Line emmena les aventuriers jusqu’au cercueil de Justin. Le vieux mage et Roi étaient déjà sur place. Chacun plaça le trésor des fées qu’il gardait. Juliette déposa le sceptre de l’ombre, Neal-Thomas déposa l’épée de légende, Line déposa le cœur de Pierre et Flaks déposa la conque. Le mage psalmodia et le cercueil s’ouvrit. Justin, s’éveillant, déclara :
« Encore une aventure ! Ah non ! mais j’ai mon potager de navet à m’occuper.
– Ne t’inquiète pas, nous sommes encore venu à ton secours.  Comment as-tu pu recevoir cette malédiction ?.
– Sans doute le cadeau de ce vieux.
– Encore un vieux, pesta le vieux mage.
– Bah oui ! C’est mystérieux, un vieux, c’est un chevalier de passage qui m’a dit ça.
– Il faut aller sauver les hommes d’Ulf au pont, maintenant, déclara Juliette.
– Et lui ramener Flaks ! rappela Neal-Thomas.
– J’aimerai savoir qui est assez vil pour mettre une malédiction aussi terrible dans notre royaume. Je pense que nous le croiserons à nouveau.»
Après avoir salué Justin, et lui avoir souhaité bonne chance pour son potager, le vieux mage téléporta les deux jeunes enfants et la fée au pont.
Neal-Thomas rendit le furet à son propriétaire, avec un peu de regret.
« Beaucoup d’ennemis à repousser ? demanda Line.

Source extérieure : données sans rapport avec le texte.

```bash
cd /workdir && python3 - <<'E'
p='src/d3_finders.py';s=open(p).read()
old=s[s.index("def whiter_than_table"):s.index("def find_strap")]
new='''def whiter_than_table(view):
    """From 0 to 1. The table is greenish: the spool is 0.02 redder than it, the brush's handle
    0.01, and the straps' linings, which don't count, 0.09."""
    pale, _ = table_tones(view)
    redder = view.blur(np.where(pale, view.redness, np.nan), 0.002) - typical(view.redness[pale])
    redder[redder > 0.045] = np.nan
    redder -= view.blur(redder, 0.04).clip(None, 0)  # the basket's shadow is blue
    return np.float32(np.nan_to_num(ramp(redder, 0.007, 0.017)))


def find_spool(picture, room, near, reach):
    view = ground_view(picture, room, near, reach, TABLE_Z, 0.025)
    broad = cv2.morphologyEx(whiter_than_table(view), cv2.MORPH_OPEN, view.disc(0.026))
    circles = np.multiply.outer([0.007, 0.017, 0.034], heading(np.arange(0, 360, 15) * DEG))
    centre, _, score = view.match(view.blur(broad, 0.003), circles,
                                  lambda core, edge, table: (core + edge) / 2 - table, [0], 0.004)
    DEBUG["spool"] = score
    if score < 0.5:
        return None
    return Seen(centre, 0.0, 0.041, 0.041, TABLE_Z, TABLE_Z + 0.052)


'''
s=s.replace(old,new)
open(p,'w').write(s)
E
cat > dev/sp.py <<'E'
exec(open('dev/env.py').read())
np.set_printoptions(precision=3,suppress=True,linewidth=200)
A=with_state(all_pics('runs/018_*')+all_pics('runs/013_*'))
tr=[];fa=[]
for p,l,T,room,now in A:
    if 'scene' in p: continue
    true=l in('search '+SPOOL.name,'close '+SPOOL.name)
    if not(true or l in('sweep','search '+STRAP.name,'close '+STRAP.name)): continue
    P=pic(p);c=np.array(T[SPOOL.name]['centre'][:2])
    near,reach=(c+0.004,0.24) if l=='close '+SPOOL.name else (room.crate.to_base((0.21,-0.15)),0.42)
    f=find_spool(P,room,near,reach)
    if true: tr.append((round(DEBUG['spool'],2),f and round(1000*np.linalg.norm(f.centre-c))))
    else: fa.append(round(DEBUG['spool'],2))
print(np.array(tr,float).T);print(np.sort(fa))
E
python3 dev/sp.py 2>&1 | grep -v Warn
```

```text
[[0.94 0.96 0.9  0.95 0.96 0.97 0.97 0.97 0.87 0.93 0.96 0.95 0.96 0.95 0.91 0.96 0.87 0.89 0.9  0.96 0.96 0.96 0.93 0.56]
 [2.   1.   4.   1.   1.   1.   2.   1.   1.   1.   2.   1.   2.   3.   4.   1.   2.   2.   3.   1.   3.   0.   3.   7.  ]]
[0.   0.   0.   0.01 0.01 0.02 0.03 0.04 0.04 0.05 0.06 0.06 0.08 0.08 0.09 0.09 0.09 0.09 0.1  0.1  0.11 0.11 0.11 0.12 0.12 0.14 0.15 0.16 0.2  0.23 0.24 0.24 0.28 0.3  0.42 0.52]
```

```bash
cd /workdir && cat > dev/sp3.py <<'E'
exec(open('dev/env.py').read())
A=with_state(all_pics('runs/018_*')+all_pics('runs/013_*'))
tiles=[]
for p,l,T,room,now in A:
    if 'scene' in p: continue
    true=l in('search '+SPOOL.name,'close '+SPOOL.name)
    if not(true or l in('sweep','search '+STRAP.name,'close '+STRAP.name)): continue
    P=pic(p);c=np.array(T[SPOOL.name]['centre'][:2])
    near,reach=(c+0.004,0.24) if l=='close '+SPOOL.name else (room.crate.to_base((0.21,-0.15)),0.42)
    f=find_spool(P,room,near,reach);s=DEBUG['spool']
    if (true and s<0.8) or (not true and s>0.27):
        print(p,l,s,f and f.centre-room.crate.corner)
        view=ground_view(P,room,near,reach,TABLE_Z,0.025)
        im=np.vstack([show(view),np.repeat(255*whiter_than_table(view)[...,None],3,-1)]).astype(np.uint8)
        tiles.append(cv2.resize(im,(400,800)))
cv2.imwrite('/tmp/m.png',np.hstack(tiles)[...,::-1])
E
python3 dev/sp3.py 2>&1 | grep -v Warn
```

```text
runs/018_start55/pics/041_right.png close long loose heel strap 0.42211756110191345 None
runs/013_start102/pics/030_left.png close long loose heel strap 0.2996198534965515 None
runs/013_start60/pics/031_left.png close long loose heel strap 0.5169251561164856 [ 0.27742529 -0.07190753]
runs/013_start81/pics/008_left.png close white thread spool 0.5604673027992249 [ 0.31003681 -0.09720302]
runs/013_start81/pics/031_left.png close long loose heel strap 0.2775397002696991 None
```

– Oui, nous avons eu : les épouvanteurs et de jeunes loups garou, cela fut facile. Les gargouilles et les sorcières furent plus dures à repousser. Nous avons eu l’aide de Mama Yaga, elle était dans son bon jour, mais des braves sont tombés.
– Le cœur est de retour, il ne reste plus qu’à le mettre sous la dalle, et ce sera fini. Nous pourrons nous préparer pour le voyage suivant. » Répondit le vieux mage.
– Je crois que ce sera plus compliqué ! cria Juliette, il y a des vampires en approche !
– Ce sont les pires, j’aurais préféré les trolls ! déclara Ulf.
-Ah bon ? demanda Neal-Thomas, effrayé.
– Les trolls et les ogres sont grands, mais peu intelligents. Les vampires sont intelligents et ils peuvent retourner ton armée contre toi.
– Il faut juste que nous puissions remettre le cœur, après le sortilège fera le reste.
– Ok ! » répondit Ulf. Puis il cria : «Mes braves, ce sera la dernière charge pour la liberté »
Ulf prit la tête de son groupe et fonça, épée à la main, sur les vampires qui essayaient de passer le pont. Ses hommes semblaient au bout du rouleau, épuisés et démotivés mais ils suivirent leur chef.
Juliette et Neal-Thomas se glissèrent derrière eux, à bonne distance des combats. Juliette souleva la dalle, pendant que Neal-Thomas remettait le cœur du troll. Juliette avait à peine remis la dalle, qu’une vague d’énergie balaya le pont. Tous les guerriers et les deux enfants furent projetés à terre. Les vampires qui avaient posé un pied sur le pont furent désintégrés, les autres prirent la fuite.
Les survivants crièrent à leur victoire. Le pont gardait de nouveau le comté des fins heureuses. Juliette et Neal-Thomas allaient de nouveau repartir. Juliette, inquiète, demanda au vieux mage :
« Et le pacte que j’ai passé avec C. ? Neal Thomas, je devrais le livrer ?
– ne t’inquiète pas, avec tous les prisonniers qui ont essayé de sortir de son comté, elle en a pour un moment. »
Le mage félicita les rangers et déclara :
« Justin étant parti taquiner son vieil ami et s’occuper de sa cabane, le poste de héros est libre. Ulf, l’épée de légende est tienne, désormais, ainsi que le poste de capitaine de la garde.
– Pour le poste de héros, sans soucis. Mes braves seront toujours là, avec moi, pour protéger le royaume.  Mais une épée qui brille devant le danger, très peu pour moi ! Et la garde devra se trouver un autre capitaine : je crois que l’armure sans vie sera ravie du poste.
– Je comprends ! J’informerai Roi de votre choix. Un ban pour le nouveau héros ! »
Juliette, Neal-Thomas et les rangers hurlèrent :
« Ahou, Ahou, Ahou »
Puis ce fut le temps de se dire au revoir. Les hommes partirent apporter les prisonniers à C., avant de retourner dans les forêts et les montagnes du nord. Ulf salua les deux amis et les suivit. Juliette et Neal-Thomas se réveillèrent, attendant impatiemment la prochaine aventure.